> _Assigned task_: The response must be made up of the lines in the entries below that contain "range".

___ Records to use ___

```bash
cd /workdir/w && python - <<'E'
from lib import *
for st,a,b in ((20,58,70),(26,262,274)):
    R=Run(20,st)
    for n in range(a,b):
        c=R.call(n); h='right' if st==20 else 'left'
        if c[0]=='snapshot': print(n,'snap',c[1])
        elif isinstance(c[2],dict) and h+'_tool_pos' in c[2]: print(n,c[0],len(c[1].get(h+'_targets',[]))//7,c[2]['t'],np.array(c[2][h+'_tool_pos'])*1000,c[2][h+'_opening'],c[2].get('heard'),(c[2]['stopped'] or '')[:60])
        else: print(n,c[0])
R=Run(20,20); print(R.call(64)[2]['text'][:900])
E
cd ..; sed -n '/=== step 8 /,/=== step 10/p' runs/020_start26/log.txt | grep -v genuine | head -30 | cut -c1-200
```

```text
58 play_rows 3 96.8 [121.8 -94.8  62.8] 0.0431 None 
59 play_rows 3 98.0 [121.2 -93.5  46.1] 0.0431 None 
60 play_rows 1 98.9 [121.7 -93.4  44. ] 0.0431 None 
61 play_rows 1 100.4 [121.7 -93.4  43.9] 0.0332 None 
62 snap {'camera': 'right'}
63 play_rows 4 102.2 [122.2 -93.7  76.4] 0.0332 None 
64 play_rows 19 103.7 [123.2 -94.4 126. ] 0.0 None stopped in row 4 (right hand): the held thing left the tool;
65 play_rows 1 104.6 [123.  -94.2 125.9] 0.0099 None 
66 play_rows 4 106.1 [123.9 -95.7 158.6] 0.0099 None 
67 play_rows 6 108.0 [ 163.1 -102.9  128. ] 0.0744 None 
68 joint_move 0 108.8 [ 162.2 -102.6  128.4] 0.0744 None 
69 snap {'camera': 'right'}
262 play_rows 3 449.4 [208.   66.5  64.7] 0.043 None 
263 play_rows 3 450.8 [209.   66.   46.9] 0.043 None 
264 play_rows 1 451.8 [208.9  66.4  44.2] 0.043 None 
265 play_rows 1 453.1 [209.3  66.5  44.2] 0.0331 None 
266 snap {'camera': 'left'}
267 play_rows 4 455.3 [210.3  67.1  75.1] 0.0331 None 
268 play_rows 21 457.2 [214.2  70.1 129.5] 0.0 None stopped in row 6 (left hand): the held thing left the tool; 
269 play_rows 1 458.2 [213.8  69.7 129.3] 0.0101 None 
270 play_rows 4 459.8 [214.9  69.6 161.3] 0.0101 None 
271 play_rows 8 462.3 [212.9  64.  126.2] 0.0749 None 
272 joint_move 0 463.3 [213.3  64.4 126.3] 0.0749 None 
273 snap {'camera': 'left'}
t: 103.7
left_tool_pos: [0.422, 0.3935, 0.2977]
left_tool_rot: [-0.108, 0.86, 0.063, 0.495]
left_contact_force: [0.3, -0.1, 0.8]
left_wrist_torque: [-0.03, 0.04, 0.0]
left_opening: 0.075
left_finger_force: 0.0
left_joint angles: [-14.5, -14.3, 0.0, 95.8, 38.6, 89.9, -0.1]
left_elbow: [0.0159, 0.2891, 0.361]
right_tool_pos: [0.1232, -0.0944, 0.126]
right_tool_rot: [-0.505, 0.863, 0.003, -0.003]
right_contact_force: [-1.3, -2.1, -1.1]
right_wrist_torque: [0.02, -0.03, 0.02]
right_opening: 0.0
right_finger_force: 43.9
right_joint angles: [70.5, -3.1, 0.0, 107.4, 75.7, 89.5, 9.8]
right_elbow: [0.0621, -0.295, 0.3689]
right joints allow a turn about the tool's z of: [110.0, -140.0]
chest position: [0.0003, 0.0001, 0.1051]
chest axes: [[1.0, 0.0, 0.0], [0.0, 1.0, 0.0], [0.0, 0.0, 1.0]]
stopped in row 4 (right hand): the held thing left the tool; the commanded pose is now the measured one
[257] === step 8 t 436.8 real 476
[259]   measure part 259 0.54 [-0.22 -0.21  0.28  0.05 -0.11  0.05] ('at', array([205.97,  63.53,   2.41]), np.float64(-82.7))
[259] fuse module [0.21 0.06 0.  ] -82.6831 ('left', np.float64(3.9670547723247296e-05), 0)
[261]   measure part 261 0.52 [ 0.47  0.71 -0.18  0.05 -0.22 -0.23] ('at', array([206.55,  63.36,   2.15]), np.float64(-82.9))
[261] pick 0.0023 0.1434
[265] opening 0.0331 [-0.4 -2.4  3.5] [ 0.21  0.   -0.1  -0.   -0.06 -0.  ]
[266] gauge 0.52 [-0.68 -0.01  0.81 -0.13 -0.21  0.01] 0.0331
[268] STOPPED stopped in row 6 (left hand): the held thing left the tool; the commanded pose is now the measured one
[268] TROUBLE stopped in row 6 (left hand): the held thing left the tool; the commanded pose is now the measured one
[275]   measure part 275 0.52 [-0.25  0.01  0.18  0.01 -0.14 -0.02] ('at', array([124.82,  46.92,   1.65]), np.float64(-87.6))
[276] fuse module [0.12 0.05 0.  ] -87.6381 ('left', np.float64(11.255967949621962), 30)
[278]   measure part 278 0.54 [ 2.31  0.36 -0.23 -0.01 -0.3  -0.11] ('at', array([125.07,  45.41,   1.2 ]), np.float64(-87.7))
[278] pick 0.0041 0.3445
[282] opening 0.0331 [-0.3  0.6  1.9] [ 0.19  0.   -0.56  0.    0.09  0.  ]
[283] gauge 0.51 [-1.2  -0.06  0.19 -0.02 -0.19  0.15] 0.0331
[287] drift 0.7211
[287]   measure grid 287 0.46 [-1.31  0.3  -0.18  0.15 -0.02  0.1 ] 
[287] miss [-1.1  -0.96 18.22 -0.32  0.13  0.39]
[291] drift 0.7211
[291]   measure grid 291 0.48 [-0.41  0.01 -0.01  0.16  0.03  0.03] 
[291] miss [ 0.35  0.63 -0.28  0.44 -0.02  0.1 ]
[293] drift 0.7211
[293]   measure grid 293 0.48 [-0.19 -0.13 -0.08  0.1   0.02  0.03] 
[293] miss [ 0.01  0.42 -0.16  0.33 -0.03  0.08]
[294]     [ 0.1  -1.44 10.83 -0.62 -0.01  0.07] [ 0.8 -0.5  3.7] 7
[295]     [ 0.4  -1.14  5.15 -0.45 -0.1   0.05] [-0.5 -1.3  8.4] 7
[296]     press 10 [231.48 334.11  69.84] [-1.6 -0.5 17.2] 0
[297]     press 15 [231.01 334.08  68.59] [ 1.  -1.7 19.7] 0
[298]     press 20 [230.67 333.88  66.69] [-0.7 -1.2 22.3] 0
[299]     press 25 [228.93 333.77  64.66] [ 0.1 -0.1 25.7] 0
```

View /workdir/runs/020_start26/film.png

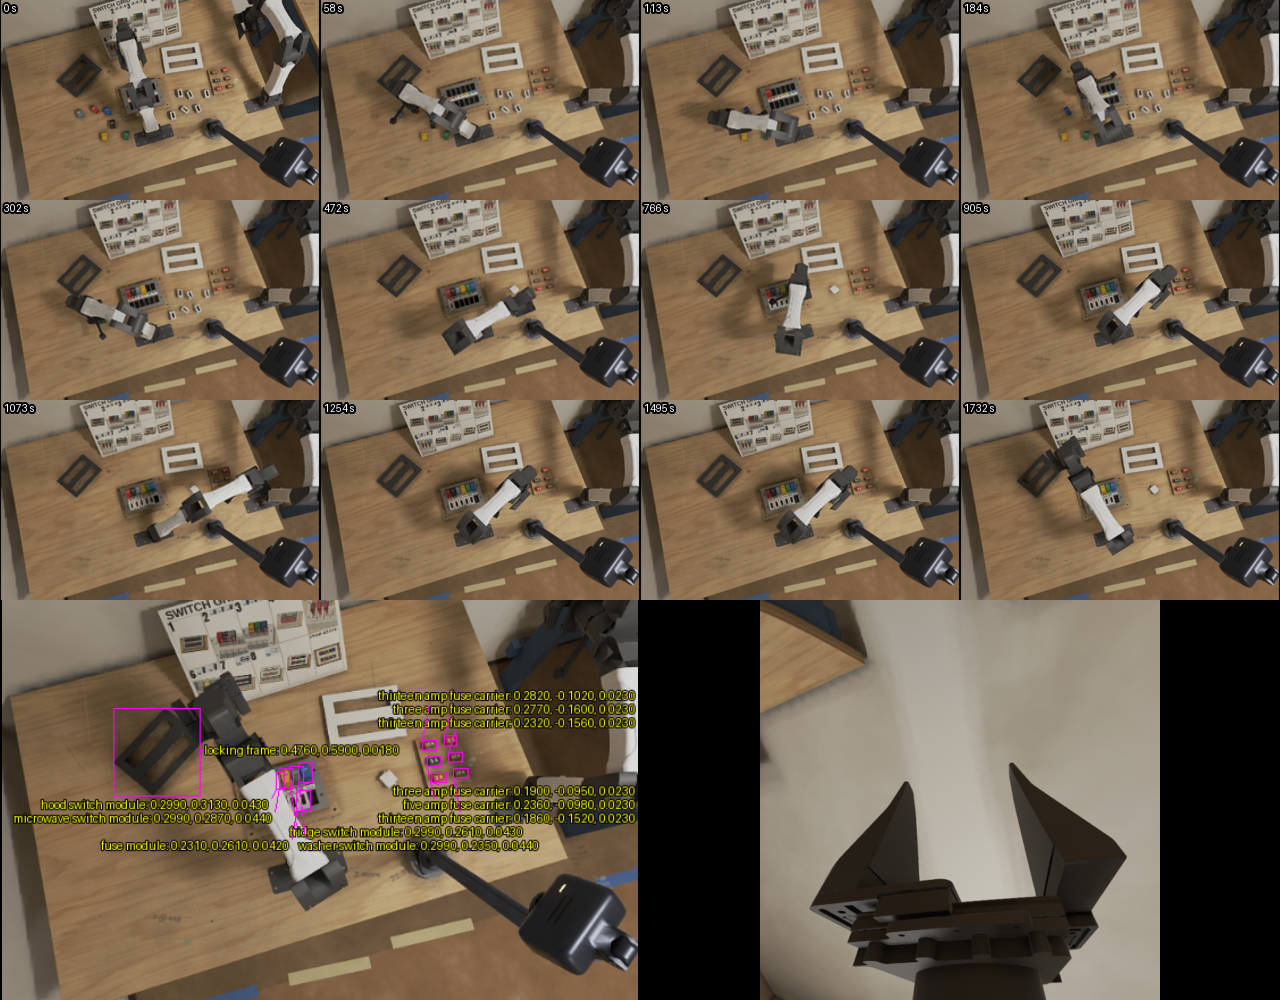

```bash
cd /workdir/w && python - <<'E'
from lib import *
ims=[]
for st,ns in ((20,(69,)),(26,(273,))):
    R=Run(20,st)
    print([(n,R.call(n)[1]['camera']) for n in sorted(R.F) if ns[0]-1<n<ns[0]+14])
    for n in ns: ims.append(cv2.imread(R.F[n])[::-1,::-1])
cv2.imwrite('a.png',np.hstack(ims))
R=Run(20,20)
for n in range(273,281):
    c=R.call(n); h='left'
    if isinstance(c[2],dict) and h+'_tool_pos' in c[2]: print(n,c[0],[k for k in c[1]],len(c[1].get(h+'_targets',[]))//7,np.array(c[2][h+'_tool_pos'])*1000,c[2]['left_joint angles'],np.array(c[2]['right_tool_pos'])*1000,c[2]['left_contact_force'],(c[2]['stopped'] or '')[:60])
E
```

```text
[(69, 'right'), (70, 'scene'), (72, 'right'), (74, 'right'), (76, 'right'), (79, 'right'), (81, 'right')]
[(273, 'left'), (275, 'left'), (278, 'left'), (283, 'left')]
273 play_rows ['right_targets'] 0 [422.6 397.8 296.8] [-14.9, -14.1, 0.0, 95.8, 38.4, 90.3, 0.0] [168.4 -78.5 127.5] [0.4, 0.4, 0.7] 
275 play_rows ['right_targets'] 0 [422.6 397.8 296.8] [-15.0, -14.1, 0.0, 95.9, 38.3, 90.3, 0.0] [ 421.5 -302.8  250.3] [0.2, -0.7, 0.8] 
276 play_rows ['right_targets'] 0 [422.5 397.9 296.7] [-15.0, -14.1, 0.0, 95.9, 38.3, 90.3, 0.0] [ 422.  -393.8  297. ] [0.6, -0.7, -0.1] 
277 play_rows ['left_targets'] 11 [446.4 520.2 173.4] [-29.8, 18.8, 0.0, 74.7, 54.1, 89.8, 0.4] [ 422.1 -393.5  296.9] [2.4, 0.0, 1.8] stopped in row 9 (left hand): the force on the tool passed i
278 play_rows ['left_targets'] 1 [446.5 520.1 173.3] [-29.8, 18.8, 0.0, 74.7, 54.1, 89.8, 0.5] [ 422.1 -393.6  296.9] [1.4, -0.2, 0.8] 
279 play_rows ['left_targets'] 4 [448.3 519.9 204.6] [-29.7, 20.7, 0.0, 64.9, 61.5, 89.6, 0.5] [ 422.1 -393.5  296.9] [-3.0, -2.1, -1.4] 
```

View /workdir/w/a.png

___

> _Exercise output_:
    for n in range(a,b):
for n in range(273,281):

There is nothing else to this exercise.